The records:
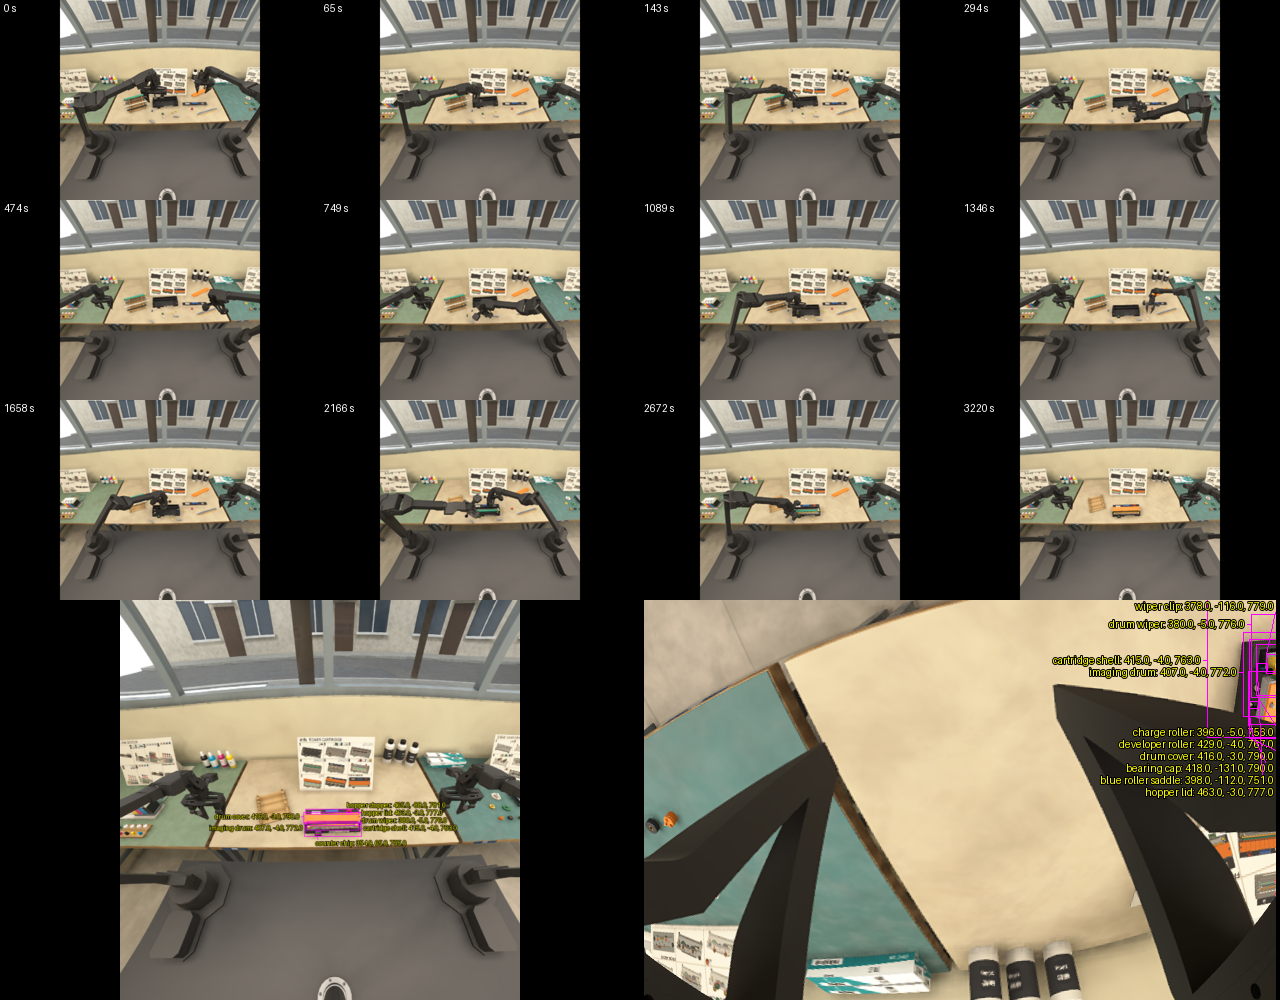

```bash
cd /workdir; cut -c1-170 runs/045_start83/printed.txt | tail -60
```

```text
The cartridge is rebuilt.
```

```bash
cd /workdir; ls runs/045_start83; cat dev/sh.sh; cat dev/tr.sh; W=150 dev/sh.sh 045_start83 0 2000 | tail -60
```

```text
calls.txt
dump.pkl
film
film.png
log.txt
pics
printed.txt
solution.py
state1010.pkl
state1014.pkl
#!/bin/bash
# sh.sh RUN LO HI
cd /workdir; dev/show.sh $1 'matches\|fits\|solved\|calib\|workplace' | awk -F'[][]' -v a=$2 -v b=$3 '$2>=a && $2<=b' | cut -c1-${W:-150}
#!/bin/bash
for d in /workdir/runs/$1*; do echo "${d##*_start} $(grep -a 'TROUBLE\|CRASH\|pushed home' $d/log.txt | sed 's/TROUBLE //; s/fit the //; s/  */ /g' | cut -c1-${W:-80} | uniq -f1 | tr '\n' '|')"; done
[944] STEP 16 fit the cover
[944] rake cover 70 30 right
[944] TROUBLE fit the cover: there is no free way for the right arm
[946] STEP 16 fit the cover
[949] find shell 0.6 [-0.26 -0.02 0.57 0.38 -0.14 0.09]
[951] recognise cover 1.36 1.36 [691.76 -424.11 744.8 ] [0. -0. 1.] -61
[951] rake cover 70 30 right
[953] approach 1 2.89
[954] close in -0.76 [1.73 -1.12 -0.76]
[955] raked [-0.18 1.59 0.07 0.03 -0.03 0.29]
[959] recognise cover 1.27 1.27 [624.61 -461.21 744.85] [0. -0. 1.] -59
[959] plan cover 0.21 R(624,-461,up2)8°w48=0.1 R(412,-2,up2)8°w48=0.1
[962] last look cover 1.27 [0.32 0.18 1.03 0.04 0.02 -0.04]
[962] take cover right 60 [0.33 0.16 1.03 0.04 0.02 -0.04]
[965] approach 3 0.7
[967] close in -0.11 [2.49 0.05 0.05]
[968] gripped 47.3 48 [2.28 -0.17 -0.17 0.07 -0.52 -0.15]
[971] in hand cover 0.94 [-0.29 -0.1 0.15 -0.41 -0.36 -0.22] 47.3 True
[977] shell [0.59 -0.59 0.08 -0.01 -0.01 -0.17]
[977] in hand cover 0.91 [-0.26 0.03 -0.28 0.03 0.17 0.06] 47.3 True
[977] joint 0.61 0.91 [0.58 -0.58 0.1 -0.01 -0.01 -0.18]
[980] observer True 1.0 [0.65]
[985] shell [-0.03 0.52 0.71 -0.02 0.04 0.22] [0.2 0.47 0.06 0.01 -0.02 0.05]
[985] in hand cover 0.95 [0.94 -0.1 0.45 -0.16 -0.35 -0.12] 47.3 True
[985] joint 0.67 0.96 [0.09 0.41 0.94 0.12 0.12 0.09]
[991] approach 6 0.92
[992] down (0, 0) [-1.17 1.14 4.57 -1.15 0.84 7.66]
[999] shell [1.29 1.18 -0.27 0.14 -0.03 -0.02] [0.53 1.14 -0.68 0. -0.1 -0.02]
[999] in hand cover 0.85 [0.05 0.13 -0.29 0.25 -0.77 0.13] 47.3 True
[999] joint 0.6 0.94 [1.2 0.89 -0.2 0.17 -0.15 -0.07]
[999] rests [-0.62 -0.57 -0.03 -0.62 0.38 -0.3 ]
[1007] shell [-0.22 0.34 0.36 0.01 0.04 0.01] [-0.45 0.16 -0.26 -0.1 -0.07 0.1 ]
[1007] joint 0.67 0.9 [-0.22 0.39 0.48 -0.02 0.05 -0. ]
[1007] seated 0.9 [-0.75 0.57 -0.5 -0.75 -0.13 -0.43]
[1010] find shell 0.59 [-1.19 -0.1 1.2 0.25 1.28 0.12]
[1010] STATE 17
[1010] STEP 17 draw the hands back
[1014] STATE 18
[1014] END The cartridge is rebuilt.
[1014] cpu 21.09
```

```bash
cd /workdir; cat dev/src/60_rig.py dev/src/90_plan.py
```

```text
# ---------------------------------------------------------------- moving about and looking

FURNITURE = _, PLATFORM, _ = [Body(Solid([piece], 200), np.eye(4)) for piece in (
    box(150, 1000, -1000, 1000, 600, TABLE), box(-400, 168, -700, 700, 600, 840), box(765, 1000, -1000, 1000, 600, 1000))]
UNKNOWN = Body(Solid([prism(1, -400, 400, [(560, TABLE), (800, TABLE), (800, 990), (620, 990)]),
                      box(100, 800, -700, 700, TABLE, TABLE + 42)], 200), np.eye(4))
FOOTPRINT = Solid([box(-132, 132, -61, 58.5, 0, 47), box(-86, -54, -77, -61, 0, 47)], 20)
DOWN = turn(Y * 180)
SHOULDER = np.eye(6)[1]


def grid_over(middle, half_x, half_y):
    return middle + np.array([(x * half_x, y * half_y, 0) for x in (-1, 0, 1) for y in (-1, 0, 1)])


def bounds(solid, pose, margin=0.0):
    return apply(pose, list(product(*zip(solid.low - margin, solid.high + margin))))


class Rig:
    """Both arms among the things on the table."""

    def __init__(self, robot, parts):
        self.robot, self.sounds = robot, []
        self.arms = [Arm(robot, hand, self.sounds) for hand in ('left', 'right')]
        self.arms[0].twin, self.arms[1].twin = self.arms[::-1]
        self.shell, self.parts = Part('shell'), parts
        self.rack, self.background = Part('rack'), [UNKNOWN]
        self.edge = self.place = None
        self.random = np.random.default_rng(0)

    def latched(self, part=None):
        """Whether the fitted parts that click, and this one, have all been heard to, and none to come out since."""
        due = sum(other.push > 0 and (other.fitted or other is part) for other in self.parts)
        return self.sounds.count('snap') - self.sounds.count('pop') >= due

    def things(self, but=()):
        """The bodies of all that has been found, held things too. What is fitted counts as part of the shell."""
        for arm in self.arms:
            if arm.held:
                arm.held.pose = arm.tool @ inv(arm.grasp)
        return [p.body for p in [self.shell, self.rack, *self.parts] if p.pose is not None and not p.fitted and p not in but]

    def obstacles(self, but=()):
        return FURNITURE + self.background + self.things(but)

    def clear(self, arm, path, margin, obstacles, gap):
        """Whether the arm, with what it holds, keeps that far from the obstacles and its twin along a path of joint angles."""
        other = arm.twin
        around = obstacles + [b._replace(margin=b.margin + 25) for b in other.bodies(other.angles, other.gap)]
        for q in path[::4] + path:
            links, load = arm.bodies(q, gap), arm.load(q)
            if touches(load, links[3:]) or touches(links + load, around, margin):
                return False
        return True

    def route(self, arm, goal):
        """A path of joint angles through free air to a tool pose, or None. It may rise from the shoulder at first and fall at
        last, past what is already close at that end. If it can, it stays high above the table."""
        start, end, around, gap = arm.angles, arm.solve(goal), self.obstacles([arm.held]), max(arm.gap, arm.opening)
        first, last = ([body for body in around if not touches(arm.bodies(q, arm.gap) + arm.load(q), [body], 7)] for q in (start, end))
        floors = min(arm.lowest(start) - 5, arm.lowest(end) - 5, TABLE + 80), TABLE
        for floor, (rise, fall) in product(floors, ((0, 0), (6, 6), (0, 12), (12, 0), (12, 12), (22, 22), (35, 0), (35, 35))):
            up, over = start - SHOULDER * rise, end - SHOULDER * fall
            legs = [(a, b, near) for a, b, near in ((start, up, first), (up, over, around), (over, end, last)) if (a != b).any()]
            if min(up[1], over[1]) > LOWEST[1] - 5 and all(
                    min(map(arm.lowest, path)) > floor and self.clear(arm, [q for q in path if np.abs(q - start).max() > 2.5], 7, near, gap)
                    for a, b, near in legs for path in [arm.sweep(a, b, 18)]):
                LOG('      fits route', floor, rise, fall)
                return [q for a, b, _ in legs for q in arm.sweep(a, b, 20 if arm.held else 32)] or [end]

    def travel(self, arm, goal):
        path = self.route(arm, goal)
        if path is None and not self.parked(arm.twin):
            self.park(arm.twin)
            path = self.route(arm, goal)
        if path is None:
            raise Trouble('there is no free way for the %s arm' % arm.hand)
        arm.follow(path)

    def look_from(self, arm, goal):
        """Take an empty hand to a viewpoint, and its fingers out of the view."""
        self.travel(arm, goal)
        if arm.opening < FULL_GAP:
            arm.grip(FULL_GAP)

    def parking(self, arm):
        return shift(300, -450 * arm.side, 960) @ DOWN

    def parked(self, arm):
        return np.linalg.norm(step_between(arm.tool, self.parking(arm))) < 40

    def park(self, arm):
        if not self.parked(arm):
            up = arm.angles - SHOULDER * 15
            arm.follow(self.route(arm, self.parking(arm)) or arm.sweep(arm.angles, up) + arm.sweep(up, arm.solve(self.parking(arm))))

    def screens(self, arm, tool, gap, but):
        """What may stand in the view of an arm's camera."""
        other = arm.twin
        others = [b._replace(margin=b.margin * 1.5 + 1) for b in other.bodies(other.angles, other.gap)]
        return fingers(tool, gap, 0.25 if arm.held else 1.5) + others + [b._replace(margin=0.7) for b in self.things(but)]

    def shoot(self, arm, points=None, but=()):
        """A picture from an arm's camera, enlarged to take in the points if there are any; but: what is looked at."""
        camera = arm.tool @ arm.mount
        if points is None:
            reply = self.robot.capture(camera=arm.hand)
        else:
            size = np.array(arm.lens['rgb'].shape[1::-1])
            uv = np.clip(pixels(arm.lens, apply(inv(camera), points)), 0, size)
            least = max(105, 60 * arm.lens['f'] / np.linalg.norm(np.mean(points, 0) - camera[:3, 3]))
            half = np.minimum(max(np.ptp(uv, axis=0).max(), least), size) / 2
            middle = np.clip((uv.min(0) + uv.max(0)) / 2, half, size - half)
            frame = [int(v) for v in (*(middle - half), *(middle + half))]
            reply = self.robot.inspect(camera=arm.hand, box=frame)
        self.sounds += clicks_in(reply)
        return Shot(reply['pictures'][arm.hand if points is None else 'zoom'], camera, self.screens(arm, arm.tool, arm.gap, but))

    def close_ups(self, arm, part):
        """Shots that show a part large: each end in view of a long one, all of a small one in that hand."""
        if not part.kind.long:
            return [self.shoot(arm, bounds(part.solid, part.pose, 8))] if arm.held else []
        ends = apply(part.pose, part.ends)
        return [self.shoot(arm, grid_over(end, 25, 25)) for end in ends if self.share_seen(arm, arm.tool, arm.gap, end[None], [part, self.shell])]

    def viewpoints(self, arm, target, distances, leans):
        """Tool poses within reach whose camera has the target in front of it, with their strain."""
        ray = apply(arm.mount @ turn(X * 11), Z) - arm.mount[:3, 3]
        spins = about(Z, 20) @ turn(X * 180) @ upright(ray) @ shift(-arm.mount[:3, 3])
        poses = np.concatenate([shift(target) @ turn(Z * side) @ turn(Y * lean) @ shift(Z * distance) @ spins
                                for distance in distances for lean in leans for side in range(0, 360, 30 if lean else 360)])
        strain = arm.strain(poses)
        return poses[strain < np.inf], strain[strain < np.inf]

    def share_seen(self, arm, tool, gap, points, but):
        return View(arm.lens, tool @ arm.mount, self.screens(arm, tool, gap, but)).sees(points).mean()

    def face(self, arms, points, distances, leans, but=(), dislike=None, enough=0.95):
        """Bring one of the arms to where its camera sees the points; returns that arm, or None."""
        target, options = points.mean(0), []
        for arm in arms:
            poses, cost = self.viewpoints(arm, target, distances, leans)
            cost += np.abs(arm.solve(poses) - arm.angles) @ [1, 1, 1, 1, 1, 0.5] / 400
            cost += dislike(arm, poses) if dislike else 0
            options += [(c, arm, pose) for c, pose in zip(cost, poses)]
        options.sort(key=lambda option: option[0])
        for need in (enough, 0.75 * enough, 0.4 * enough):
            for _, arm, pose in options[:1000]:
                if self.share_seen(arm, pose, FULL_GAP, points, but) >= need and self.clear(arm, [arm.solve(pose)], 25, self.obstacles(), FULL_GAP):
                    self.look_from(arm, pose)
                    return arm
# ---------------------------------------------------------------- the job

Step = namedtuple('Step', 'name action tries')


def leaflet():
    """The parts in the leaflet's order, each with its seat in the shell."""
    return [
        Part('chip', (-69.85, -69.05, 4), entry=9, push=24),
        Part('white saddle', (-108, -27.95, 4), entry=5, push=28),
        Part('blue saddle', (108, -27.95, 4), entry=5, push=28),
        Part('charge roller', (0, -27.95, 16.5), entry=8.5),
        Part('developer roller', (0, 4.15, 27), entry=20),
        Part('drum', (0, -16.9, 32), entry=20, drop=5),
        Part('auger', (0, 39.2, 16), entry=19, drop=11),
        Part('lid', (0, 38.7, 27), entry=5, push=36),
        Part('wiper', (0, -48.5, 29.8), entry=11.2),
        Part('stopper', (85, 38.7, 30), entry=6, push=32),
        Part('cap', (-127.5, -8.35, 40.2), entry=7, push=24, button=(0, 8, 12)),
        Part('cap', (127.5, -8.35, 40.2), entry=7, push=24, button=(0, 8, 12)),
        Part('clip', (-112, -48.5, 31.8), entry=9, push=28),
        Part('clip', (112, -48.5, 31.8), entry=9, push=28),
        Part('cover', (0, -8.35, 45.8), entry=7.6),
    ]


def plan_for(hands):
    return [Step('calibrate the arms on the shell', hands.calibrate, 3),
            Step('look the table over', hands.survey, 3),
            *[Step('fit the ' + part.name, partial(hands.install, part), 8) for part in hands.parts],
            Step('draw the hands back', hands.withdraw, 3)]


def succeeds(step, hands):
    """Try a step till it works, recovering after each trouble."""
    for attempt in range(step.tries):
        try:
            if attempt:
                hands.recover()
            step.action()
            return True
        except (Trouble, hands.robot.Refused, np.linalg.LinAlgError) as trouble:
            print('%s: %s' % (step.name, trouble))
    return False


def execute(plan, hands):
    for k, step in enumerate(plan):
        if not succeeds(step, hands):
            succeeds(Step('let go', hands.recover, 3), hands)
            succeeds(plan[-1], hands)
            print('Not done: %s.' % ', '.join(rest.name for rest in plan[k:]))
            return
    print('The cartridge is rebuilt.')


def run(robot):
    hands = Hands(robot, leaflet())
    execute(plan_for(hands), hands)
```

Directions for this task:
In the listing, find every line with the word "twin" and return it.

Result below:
        self.arms[0].twin, self.arms[1].twin = self.arms[::-1]
        """Whether the arm, with what it holds, keeps that far from the obstacles and its twin along a path of joint angles."""
        other = arm.twin
        if path is None and not self.parked(arm.twin):
            self.park(arm.twin)
        other = arm.twin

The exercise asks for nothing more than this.